Он осторожно разровнял его при помощи своей «Американ-Экспресс». Для него, наверно, не существовало более расслабляющего и успокоительного занятия. Никогда бы не подумала, что смогу испытать что-то вроде симпатии, следя за подобным действом. Хранение и употребление кокаина было, конечно, незаконным. Скорее это была дань моде. В моем окружении осталось очень мало людей, которые употребляли кокс или даже крэк. Те, кто еще продолжал колоться, утратили какое бы то ни было обаяние и по большей части были очень больными людьми. Они превратились в глубоко депрессивных и пошлых типов, которые считали, что для лучшего времяпрепровождения достаточно будет и кокаина. Или же это были люди, которым уже не удавалось скрыть тот факт, что они не смогли ничего добиться в своей жизни. Все это гнусно, в конце концов.
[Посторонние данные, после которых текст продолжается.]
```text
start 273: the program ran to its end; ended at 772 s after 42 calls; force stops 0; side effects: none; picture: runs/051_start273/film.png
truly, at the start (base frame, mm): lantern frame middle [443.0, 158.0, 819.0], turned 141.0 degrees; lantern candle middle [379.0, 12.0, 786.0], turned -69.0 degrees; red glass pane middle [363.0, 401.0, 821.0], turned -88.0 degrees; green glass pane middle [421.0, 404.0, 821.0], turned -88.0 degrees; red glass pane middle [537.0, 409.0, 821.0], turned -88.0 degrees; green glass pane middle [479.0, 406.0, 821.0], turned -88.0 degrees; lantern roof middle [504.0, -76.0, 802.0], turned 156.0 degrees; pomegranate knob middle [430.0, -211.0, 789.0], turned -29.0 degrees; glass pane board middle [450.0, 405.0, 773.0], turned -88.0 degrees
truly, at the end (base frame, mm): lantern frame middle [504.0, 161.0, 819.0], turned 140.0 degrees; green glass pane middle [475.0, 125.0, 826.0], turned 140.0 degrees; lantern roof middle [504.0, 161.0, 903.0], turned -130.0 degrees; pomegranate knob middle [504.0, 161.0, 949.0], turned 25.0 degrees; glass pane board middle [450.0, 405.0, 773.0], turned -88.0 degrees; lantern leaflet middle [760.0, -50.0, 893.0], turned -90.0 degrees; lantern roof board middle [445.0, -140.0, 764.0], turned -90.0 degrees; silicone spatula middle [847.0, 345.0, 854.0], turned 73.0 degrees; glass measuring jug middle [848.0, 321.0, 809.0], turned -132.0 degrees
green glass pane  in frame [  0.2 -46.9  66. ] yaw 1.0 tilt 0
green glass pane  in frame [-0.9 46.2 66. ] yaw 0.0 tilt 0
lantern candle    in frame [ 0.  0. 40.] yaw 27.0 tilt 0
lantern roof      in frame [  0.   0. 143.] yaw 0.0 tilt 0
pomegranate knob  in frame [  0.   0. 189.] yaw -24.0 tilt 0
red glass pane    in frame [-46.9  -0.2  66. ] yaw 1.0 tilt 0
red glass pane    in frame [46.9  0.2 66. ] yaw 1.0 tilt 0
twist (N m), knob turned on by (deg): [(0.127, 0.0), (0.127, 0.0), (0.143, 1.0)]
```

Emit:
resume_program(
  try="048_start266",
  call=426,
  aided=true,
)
Язаки же ничуть на них не походил. В свое время, пять лет назад, по заданию своего университета мне пришлось провести шесть недель в одной деревеньке, что в Аппалачах, среди потомков немецких эмигрантов. Я писала работу на тему «Нищета и бедность в сообществах национальных меньшинств». До сих пор удивляюсь, как я могла пробыть целых шесть недель в таком месте. Вспоминая то время, уверяю себя, что терпеть не могла ту деревню. И тем не менее я и мои товарищи были тогда очарованы этими полуграмотными потомками первых эмигрантов. Из той поездки я вынесла много горького опыта. Кровосмесительный брак был распространенным явлением, ни о какой системе образования не могло быть и речи – настоящее сообщество дегенератов, отгороженное от мира, замкнутое в самом себе. А изучать что-то в этой деревне! Ничего хорошего, даже в самой обычной, повседневной жизни. Солнце уходило за горную цепь, изломанные очертания пиков вырисовывались на темнеющем небе. Когда начинали сгущаться сумерки, мужчины располагались на полуразрушенных террасах и пили домашнее пиво. Женщины не имели права участвовать в некоем подобии невинного вечернего отдыха и довольствовались тем, что наливали пиво в терракотовые кувшины, когда те опустошались, или подносили мужьям вяленое мясо и сухари. Как и мои сотрудники, я была свидетелем реальных примеров дедовских обычаев в патриархальном обществе. Но все-таки мне нравилось наблюдать за мужчинами во время сумерек. Несомненно, мне это было позволено только потому, что я была японкой. Иногда я испытывала непонятное ностальгическое чувство. Эти люди не разговаривали между собой, не созерцали солнечный закат – они просто сидели и пили пиво с видом неизбывной грусти, которая пронизывала этот ритуал, повторяющийся бесконечно, при том что другого развлечения все равно не было. Я не могу найти более точных слов, чтобы описать эту картину, но у меня сложилось впечатление, будто все, что окружало их, приходило с ними в гармонию.
Пока я вспоминала этих людей с Аппалачского плато, Язаки тем временем скатал в трубочку стодолларовую бумажку и втянул через нее белую полоску. Его щеки при этом запали, и я отчетливо увидела морщины на лбу и вокруг глаз. Щетина у рта покрылась тонким белым налетом.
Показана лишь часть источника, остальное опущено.